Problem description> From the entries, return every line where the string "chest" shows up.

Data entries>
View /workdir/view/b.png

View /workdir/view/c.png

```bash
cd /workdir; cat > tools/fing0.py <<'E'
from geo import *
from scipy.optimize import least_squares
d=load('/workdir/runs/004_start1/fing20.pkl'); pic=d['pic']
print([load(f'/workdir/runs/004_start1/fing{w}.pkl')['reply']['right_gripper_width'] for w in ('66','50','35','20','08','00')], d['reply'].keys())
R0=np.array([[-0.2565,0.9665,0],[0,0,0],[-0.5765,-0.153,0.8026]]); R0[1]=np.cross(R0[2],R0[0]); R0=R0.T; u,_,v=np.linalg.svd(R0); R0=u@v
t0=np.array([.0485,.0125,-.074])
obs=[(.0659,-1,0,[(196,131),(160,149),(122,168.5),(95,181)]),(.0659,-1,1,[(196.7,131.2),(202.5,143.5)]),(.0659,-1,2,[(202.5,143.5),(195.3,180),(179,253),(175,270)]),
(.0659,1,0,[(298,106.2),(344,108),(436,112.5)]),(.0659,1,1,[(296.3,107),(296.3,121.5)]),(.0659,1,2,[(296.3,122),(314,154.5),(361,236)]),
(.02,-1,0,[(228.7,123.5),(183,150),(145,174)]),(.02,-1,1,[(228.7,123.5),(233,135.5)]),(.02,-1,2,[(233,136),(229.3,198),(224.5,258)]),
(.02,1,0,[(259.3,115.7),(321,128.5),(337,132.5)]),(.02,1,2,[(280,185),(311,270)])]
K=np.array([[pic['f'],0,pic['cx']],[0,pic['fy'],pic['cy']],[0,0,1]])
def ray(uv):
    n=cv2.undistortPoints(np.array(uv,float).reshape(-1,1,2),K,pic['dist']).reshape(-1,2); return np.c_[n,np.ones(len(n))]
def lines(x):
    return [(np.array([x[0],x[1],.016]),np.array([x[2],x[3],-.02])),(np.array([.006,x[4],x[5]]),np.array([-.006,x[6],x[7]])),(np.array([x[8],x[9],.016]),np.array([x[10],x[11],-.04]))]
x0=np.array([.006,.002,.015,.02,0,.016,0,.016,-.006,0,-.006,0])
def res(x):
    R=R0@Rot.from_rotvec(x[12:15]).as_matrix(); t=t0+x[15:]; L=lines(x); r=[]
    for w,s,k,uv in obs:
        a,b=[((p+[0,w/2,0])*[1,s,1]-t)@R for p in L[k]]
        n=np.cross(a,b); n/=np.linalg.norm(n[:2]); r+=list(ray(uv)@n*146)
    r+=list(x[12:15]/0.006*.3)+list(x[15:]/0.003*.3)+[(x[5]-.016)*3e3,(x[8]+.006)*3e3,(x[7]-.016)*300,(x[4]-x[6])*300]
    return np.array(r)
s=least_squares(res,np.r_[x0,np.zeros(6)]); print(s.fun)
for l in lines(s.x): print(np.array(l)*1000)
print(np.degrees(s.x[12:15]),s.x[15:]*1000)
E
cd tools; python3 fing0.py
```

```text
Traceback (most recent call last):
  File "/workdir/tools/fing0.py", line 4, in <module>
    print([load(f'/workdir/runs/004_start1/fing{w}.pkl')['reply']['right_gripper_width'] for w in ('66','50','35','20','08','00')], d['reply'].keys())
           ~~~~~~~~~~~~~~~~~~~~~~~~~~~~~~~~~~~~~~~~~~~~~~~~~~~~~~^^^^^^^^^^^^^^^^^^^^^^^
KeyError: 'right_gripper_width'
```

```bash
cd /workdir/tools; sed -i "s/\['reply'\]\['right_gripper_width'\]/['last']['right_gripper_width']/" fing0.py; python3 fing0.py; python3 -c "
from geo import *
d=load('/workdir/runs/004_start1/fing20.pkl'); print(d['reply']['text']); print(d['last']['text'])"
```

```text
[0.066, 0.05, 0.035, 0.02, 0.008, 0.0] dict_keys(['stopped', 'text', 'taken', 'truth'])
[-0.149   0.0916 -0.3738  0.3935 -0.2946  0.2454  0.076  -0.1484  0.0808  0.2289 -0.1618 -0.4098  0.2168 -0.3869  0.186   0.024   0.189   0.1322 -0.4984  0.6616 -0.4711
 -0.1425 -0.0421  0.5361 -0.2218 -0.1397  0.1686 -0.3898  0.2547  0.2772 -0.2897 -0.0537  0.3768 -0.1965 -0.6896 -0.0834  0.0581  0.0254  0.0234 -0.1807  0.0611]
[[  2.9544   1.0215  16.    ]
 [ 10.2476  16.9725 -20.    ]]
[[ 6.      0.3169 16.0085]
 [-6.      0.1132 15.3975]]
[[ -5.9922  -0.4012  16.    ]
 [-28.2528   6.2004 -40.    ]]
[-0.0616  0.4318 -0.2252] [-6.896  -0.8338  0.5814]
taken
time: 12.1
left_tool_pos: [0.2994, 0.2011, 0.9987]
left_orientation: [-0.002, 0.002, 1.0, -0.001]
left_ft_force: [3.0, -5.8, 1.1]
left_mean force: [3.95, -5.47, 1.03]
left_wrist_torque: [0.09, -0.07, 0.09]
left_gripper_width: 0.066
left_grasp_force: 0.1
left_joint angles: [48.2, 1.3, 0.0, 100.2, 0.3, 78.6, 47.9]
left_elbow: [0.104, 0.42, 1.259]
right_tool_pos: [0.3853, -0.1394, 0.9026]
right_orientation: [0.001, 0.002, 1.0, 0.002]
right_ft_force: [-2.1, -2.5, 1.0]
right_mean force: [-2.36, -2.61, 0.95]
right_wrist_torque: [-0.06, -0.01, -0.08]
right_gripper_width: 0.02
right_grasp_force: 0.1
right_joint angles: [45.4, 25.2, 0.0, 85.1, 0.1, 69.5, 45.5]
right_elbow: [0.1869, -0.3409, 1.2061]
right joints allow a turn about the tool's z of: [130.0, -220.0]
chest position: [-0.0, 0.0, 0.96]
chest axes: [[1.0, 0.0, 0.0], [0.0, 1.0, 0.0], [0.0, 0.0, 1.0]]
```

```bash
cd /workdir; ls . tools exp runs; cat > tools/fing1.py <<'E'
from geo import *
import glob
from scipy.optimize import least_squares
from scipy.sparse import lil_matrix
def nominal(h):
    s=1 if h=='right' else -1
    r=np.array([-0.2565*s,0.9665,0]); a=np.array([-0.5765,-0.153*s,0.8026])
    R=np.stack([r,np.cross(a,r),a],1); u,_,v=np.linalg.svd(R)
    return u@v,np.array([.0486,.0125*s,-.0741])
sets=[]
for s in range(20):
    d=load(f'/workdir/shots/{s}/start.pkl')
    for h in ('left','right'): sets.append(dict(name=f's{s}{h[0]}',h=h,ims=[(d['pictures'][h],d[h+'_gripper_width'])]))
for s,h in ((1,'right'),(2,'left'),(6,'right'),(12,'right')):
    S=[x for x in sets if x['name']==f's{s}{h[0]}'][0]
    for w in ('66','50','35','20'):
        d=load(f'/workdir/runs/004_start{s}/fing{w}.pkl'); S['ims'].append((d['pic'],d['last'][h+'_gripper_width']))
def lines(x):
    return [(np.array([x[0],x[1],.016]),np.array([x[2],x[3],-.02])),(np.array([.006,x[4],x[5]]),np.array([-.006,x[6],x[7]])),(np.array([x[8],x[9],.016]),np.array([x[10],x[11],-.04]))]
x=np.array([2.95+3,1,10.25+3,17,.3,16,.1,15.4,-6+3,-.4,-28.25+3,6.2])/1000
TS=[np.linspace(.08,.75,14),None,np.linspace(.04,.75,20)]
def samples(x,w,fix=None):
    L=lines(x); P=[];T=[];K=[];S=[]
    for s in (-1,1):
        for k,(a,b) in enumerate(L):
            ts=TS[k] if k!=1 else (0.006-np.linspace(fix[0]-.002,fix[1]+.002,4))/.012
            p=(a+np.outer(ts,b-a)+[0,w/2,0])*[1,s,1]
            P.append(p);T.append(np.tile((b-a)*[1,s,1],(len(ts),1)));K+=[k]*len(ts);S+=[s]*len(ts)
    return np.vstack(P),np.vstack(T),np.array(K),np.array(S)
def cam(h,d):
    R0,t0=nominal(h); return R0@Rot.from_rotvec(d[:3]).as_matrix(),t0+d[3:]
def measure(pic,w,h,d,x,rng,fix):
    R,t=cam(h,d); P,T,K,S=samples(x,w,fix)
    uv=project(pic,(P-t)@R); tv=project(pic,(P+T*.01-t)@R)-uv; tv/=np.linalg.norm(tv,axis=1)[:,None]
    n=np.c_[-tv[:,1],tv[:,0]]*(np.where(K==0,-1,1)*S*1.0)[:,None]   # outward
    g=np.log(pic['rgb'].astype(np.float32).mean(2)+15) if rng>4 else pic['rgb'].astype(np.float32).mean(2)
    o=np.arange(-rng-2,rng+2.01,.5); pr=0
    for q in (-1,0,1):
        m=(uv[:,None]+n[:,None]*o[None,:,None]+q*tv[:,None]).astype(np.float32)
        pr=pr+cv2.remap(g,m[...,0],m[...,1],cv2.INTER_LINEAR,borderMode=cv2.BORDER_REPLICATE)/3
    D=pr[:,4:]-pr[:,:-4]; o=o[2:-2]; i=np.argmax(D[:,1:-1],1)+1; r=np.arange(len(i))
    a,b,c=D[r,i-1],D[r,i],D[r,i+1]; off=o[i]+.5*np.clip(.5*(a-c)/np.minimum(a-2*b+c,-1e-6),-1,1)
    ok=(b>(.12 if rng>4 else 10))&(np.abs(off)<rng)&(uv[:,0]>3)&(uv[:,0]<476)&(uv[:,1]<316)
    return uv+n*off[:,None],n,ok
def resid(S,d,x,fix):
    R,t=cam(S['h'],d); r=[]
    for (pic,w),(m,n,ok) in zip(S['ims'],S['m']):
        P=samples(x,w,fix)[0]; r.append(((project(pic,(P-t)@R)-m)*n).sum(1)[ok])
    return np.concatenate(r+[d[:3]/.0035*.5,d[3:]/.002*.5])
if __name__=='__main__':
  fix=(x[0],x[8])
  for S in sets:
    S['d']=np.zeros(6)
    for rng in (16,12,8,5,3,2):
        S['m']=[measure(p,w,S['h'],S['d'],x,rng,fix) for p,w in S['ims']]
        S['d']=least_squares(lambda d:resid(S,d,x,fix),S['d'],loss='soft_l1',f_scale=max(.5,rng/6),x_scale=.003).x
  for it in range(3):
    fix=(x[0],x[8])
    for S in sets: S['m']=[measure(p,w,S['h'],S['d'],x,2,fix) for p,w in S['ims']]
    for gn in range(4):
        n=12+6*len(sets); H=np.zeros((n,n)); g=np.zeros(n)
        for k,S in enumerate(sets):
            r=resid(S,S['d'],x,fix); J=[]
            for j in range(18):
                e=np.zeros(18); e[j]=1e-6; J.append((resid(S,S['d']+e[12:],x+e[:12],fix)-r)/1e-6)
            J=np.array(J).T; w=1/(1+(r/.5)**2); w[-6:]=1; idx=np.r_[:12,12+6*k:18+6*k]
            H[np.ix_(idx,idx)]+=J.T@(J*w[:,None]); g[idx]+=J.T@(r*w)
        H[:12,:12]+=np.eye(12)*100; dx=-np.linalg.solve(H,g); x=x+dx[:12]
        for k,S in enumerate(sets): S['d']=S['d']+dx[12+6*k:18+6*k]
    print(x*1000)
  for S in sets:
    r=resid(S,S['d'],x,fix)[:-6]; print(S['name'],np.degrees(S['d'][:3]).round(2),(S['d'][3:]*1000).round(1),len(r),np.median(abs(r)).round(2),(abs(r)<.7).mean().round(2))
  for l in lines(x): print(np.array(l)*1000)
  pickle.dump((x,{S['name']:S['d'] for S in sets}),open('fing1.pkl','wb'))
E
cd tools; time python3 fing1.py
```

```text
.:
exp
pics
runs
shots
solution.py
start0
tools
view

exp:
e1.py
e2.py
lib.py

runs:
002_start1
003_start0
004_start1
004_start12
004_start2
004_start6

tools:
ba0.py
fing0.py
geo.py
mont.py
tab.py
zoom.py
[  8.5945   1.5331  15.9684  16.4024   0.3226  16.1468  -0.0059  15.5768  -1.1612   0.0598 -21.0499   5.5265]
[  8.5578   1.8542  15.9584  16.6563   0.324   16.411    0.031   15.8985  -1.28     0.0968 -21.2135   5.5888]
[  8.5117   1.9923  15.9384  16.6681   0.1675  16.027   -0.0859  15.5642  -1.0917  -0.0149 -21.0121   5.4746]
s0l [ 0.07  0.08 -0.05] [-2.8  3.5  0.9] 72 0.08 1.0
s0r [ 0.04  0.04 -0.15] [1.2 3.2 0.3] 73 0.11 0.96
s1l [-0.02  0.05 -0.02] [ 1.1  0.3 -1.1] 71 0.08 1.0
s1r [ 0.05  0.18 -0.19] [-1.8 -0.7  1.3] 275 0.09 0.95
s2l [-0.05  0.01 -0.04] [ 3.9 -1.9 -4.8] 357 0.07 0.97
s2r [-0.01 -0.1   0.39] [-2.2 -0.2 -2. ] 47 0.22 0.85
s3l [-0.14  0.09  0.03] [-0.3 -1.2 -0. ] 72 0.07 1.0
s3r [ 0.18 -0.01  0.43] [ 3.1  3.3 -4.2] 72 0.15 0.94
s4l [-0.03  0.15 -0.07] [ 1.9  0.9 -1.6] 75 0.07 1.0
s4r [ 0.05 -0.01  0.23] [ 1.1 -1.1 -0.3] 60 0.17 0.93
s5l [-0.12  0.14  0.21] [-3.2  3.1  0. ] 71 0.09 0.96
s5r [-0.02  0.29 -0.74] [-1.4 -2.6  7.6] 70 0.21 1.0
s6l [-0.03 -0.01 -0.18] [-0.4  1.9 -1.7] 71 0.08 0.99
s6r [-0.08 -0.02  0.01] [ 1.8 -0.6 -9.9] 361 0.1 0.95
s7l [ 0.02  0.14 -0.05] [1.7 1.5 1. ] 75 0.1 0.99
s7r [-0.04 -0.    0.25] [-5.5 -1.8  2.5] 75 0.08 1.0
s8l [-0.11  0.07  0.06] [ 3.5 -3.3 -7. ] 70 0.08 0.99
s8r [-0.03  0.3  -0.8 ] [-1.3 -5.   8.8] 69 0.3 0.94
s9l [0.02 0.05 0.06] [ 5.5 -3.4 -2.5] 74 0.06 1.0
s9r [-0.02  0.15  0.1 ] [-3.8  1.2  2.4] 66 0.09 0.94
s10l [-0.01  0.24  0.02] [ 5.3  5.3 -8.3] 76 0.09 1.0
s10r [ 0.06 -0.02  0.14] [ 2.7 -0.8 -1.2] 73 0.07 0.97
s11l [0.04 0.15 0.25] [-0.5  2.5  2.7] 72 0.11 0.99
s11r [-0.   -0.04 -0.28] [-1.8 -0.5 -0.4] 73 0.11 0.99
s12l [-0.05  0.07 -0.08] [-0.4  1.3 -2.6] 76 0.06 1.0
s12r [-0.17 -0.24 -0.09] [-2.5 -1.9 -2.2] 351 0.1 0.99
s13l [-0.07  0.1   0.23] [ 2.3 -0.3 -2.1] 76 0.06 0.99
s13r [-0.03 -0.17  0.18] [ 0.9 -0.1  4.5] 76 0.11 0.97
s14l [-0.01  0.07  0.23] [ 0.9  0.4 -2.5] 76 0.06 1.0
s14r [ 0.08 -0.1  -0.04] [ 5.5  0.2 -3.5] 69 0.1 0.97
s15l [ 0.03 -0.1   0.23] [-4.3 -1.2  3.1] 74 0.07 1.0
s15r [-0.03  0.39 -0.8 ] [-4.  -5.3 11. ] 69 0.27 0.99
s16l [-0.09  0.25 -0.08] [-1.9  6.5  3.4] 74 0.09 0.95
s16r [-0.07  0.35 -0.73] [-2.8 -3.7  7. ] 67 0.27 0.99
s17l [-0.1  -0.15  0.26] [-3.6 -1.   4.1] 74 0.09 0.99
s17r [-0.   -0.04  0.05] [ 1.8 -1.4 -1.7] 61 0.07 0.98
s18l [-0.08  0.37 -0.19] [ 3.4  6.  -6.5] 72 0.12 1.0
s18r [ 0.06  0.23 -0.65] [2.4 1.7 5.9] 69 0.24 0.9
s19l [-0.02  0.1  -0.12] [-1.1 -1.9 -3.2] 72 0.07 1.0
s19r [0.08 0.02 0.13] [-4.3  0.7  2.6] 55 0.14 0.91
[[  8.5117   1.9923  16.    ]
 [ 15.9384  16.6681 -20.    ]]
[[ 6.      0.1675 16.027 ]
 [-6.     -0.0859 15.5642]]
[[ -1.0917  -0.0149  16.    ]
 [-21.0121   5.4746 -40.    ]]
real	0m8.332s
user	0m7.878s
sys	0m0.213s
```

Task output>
chest position: [-0.0, 0.0, 0.96]
chest axes: [[1.0, 0.0, 0.0], [0.0, 1.0, 0.0], [0.0, 0.0, 1.0]]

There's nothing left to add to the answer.